I wanted you to be delivered, hoisted up and kept safe. The sharp shells beckoned.

The night was supposed to blanket, warm, safe, instead of rocks. The birds drew up their wings and left. The last breath slipped. There are a hundred conversations we haven’t had, maybe a thousand. Maybe you know all this, maybe you are unreachable.

The snow in drifts swallows our legs, the smear of moon against black. I don’t need the stars to feel small. I don’t need for blue to have never existed to see it now, unspooling in swaths, the hills you roamed with me, berry-stained and thorn-pricked. We knew West. We knew the upended eggs of Solstice. You gave me the wisdom of the perfect crumb, the finest dice against the sharpest blade, the herb cultivated from thick red clay. You slid into my hand words like bread, like wine. Mule deer and meadowlark as we snaked through canyons. You gave me breath and light most of all.

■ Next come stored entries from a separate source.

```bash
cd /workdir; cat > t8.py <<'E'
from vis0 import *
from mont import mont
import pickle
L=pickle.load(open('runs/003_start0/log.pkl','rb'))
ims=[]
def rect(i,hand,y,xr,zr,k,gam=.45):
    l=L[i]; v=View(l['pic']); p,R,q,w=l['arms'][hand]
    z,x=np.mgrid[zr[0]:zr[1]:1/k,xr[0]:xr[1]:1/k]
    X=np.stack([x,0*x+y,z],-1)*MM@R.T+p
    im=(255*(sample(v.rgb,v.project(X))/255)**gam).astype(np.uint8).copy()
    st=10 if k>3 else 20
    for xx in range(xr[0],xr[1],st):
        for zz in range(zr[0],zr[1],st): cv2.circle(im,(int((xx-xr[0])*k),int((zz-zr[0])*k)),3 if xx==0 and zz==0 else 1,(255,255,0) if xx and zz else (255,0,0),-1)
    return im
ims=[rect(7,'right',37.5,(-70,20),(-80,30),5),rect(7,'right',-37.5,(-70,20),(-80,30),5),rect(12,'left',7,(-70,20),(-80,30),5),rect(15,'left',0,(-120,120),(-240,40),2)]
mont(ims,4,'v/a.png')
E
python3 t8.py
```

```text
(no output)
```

You taught me to bend and serve people who expected less than air. You taught me to listen for  nighthawk coo in its swoop. You showed me how a garden holds fast, how a horse’s mane twitches with your touch. We earned our scallop shells, the rose windows shone red and blue in your smoky eyes. You blinked against the incense so thick we could eat it.

Now birds perch above you, your name in stone. If you can, if that is how any of this works, you’ll watch them, name them, speak to them in lilt like air. “Good morning, now stop fussing.” And they will pause for you and sing in response.